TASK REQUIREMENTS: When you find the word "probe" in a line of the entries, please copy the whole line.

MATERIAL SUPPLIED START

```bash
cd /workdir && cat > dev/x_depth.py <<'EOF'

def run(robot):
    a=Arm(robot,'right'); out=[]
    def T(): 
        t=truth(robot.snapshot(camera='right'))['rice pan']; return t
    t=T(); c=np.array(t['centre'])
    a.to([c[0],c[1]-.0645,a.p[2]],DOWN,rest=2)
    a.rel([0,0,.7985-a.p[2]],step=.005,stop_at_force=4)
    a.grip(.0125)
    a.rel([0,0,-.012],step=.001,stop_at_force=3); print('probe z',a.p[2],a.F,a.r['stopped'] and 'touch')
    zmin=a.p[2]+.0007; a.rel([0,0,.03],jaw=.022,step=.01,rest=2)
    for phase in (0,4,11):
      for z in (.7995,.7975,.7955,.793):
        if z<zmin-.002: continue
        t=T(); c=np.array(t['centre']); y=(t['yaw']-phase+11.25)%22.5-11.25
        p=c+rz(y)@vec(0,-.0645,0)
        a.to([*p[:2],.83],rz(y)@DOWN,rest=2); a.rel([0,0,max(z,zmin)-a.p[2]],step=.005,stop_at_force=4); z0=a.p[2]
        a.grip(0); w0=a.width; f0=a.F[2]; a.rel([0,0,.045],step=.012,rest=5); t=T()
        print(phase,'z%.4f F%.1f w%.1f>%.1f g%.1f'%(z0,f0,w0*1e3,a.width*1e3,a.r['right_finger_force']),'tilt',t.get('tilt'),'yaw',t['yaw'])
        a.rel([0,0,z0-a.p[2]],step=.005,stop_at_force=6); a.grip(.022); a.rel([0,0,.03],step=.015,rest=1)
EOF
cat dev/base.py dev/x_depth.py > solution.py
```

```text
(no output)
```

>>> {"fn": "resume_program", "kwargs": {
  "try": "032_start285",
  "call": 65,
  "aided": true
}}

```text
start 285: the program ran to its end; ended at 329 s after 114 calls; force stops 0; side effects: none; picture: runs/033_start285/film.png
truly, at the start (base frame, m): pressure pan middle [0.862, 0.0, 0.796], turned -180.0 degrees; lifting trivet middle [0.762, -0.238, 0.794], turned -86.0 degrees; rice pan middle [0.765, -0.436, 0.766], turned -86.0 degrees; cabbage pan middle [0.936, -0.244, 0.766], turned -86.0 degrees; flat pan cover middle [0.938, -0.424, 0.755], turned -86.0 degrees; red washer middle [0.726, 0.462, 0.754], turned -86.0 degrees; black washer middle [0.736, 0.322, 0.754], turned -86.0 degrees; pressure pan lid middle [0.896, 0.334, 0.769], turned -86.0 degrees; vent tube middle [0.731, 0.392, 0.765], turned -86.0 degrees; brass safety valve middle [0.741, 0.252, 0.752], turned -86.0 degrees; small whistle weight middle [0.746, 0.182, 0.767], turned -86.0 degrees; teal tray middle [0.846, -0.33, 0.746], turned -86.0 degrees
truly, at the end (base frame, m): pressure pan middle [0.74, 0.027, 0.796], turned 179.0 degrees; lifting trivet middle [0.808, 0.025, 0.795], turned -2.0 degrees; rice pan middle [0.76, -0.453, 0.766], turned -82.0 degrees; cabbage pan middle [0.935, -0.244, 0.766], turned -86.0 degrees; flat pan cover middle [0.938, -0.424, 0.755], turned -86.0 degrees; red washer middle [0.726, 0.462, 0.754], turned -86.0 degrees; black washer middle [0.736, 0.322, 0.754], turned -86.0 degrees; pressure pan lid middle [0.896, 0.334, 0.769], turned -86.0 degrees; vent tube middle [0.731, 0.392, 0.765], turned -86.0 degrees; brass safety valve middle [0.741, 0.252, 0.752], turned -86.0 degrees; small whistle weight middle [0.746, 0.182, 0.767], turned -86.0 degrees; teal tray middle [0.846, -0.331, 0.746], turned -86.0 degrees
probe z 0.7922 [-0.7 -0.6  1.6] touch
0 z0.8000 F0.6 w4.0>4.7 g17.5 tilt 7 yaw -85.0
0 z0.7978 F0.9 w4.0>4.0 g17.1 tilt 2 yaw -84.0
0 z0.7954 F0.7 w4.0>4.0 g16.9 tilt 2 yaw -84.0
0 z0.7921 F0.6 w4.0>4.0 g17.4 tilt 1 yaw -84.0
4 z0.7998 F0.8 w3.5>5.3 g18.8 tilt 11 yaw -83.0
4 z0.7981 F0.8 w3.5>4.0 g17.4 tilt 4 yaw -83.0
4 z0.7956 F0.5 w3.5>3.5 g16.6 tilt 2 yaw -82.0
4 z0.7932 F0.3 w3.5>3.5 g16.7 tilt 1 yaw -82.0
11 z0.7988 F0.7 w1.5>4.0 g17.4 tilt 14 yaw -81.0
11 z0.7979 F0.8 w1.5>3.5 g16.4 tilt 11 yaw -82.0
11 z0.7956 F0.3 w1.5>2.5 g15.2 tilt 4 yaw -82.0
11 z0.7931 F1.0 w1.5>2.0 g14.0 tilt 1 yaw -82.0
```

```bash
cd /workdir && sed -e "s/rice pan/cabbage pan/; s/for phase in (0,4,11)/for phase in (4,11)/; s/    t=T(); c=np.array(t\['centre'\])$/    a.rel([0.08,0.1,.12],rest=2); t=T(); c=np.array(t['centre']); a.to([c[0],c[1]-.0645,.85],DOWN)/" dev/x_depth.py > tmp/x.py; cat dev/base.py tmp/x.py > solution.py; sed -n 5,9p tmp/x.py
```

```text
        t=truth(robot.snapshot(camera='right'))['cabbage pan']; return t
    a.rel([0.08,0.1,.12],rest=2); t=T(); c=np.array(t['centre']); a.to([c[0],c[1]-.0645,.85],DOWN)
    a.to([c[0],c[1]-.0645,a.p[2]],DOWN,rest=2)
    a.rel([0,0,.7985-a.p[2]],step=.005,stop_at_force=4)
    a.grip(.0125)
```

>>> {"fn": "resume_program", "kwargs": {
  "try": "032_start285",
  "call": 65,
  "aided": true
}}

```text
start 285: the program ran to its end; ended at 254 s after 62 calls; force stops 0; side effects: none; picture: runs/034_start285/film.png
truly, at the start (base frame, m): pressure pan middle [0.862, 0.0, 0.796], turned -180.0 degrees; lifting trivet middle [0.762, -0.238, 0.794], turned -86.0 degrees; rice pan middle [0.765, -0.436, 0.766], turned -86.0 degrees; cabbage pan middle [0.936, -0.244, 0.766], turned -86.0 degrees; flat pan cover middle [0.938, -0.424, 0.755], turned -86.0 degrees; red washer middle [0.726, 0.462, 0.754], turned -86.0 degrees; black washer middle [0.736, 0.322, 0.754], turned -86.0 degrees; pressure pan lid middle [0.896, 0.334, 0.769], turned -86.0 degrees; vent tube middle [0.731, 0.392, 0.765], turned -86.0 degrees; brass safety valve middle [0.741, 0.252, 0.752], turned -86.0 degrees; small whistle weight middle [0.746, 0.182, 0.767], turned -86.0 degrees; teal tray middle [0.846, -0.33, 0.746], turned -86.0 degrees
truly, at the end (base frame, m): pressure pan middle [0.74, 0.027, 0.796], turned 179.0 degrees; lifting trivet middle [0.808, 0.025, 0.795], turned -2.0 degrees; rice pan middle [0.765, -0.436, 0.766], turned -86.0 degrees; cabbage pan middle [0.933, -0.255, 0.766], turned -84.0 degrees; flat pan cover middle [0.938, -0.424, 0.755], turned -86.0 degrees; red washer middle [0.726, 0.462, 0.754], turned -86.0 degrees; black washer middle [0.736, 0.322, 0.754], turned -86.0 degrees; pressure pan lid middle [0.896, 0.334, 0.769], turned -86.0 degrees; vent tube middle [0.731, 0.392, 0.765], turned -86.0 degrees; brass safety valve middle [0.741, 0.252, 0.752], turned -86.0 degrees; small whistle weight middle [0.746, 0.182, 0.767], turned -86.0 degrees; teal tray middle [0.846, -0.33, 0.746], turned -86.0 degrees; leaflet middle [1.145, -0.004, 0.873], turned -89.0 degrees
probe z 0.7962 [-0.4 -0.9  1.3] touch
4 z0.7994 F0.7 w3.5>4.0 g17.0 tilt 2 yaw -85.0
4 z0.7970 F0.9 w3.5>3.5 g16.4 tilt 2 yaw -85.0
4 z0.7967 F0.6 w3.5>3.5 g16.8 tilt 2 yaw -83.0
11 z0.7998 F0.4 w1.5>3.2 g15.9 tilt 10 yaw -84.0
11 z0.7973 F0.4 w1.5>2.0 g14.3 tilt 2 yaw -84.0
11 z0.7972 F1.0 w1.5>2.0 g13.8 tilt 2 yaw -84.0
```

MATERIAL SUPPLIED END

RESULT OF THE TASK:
    a.rel([0,0,-.012],step=.001,stop_at_force=3); print('probe z',a.p[2],a.F,a.r['stopped'] and 'touch')
probe z 0.7922 [-0.7 -0.6  1.6] touch
probe z 0.7962 [-0.4 -0.9  1.3] touch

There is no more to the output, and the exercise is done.